Sir: Continuing my No. 812 of February 27, 1918,1 enclosing the unofficial text of the Presidential decree fixing taxes on petroleum lands, and confirming my telegram No. 820 of March 1, 7 p.m., I have the honor to enclose, herewith, copy of the official text of said decree as published in the Diario Oficial under date of February 27, accompanied by an English translation.

After a conference with Mr. Hutchison of the Aguila Oil Co., from whom I learned that General Aguilar, the Minister for Foreign Affairs, had unsuccessfully opposed the new decree when under discussion by the Cabinet, I decided to call upon the Minister for Foreign Affairs to ask if it would be possible to postpone the application of the new law for 30 days. He was vague and non-committal; he could not inform me when the law would go into effect, but promised that he would take the matter up with the President and his colleagues at the first opportunity. He said the next cabinet meeting would take place next Thursday and that by that time, at the latest, he would give me a definite reply.
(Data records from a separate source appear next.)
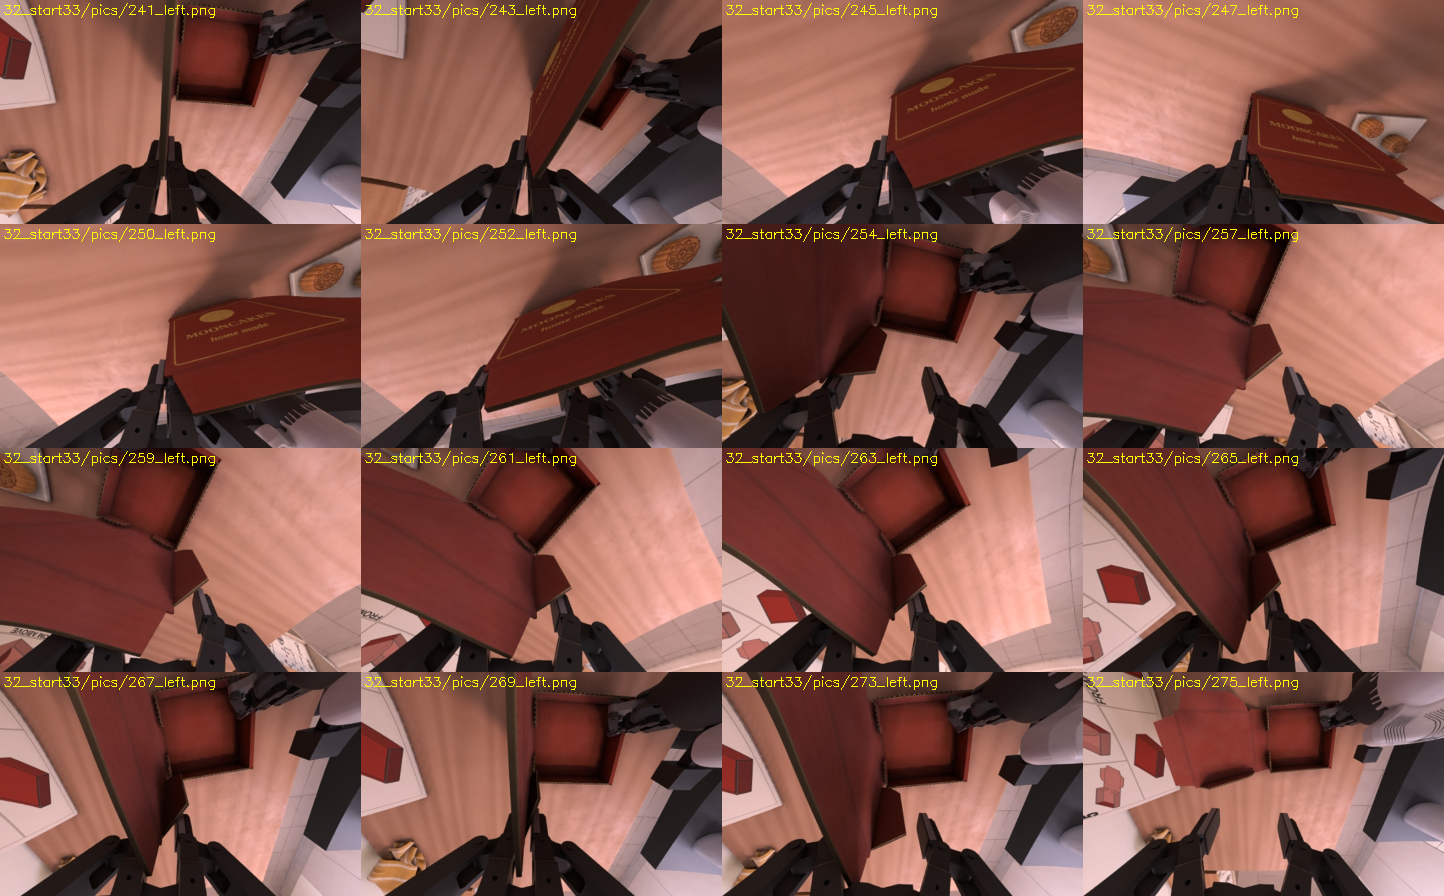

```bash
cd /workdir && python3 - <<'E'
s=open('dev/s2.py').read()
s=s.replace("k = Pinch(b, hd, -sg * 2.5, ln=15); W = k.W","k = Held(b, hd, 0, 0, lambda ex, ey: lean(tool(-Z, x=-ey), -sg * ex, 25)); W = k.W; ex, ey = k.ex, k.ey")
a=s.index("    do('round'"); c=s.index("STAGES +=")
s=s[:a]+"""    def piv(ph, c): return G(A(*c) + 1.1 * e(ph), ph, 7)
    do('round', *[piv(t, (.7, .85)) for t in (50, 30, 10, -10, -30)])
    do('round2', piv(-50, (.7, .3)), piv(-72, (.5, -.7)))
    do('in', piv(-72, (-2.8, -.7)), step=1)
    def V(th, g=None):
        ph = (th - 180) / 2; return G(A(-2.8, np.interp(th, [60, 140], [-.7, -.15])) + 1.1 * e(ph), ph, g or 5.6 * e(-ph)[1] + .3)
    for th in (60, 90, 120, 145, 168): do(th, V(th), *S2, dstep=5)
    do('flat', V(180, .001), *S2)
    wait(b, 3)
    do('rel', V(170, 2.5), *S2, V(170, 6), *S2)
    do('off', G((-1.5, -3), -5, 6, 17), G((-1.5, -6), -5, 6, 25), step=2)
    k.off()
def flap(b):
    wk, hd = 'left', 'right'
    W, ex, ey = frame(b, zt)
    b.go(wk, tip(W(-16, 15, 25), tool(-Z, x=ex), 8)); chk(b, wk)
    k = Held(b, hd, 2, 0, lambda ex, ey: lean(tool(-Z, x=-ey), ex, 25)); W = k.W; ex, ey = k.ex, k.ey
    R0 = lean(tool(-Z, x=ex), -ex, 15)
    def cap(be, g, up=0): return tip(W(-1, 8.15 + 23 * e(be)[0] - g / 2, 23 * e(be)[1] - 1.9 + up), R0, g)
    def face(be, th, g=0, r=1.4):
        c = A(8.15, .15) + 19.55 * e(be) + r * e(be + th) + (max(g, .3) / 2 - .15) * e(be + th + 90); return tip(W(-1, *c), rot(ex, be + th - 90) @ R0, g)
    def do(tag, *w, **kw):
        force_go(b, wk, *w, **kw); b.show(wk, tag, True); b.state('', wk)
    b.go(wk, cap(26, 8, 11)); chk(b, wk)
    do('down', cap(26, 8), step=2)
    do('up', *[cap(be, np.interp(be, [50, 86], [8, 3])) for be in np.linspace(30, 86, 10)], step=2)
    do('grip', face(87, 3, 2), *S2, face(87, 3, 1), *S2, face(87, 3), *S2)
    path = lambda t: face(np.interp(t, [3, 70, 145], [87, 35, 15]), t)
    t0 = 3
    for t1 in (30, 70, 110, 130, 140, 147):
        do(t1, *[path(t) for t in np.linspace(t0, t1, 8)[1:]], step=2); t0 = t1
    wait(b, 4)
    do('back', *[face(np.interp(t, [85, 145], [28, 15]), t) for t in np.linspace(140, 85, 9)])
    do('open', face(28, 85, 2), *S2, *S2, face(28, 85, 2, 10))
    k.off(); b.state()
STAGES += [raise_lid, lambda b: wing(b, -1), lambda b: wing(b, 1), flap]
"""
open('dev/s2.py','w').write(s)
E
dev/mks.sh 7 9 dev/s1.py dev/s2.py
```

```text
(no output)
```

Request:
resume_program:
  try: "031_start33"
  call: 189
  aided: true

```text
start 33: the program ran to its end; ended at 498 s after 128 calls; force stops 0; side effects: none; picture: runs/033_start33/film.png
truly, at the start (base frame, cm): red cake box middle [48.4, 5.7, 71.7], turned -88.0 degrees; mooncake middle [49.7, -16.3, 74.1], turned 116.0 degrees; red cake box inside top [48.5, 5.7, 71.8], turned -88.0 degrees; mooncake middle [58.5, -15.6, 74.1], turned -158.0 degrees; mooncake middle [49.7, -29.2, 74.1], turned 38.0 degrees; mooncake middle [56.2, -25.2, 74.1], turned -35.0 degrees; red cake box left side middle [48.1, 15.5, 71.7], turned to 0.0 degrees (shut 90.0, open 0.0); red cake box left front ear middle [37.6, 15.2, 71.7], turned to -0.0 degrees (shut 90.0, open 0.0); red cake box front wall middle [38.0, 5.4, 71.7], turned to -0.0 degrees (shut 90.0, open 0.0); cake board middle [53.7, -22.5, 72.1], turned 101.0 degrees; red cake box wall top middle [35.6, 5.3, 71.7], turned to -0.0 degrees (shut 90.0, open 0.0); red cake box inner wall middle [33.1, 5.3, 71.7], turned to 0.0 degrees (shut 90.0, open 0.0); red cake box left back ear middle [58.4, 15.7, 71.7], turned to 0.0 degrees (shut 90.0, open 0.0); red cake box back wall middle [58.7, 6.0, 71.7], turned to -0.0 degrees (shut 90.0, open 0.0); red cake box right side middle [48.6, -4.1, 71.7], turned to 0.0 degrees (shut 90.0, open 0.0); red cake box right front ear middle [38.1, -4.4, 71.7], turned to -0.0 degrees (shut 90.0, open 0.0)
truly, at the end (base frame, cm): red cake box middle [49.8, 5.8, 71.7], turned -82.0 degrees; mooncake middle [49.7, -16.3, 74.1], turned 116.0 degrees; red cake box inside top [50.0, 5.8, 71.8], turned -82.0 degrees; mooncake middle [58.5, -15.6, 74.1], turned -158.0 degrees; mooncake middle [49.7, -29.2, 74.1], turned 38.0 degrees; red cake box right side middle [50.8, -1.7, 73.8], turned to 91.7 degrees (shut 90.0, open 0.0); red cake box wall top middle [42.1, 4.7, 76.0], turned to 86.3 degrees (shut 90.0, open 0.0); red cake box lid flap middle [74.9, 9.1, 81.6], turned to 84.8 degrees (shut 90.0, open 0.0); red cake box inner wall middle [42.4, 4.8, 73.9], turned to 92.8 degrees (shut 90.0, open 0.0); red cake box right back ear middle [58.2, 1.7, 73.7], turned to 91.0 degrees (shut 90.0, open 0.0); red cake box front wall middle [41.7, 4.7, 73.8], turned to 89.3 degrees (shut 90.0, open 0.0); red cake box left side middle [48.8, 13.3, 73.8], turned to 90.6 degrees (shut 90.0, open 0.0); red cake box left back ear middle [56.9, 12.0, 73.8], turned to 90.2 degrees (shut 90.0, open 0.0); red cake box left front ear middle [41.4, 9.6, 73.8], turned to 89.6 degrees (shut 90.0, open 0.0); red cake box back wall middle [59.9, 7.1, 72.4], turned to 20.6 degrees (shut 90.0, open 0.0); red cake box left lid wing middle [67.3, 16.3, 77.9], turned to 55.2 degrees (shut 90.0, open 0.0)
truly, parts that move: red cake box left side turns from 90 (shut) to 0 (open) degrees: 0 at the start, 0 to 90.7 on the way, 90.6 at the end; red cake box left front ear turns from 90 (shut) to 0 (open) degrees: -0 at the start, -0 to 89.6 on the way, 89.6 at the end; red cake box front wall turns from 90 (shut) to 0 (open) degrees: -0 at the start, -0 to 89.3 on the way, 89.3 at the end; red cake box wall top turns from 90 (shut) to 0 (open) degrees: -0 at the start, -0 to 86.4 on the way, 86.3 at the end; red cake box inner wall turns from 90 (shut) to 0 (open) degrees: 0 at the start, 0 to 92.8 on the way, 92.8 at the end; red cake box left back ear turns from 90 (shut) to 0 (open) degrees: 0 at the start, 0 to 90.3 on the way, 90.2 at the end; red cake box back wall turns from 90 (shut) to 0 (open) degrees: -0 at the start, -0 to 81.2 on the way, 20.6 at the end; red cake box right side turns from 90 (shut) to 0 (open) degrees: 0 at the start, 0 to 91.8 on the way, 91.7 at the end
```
In this connection, he handed me a printed copy of the petroleum bill which, as Governor of the State of Vera Cruz, he had presented to the Legislature of that State for the purpose of being sent to the National Congress.1 This bill, I have been given to understand by representatives of American and British oil interests, is open to very little objection on their part. A synopsis of General Aguilar’s argument in support of the bill was forwarded in translation with the Embassy’s No. 797 of February 20, and I now enclose the complete bill as presented to me by General Aguilar.2 It is generally understood that the issuance of the latest petroleum decree is a triumph of Mr. Pani and the radicals. Mr. Nieto was absent in the United States when the decree was issued.

The Department will observe that the decree applies only on oil leases executed prior to the first of May last. This is taken to mean that leases executed since that date—the day on which the new Constitution of Mexico went into effect—are considered by the Government null and void.

[Page 701]

From a legal aspect, the new decree is possibly open to objection on the grounds: (1) That while it is based on the special financial powers delegated to the President by Congress, it exceeds those powers by attempting to legislate on matters other than fiscal; (2) that it provides for payment in kind; (3) that the amount of the tax may be considered confiscatory; and (4) that lessees are held liable for payments assessed against owners, without adequate provision for their repayment.

In practice, the provision obliging lessees to pay the tax and deduct same from the owners, is likely to provoke serious difficulties and conflicts; in many cases the owners have not accepted the Carranza régime and live in territory not controlled by his forces, and will seriously object to giving the lessees credit on contracts for the amount of these taxes. The lessee, on the other hand, can be compelled by the Government to pay the tax for the owner, and may thus be obliged to cancel their contracts or pay this tax in addition to the rent or royalties stipulated in their leases. It is possible that the fact that the owners of oil lands are in many cases outside the jurisdiction of the present Government was an additional reason for making the lessee responsible for the owner’s taxes.

Both Excelsior and El Universal have had leading articles criticizing and condemning the new law, and there is every indication that there will be a storm of protest from the Mexican petroleum landowners and Mexicans interested in the oil industry.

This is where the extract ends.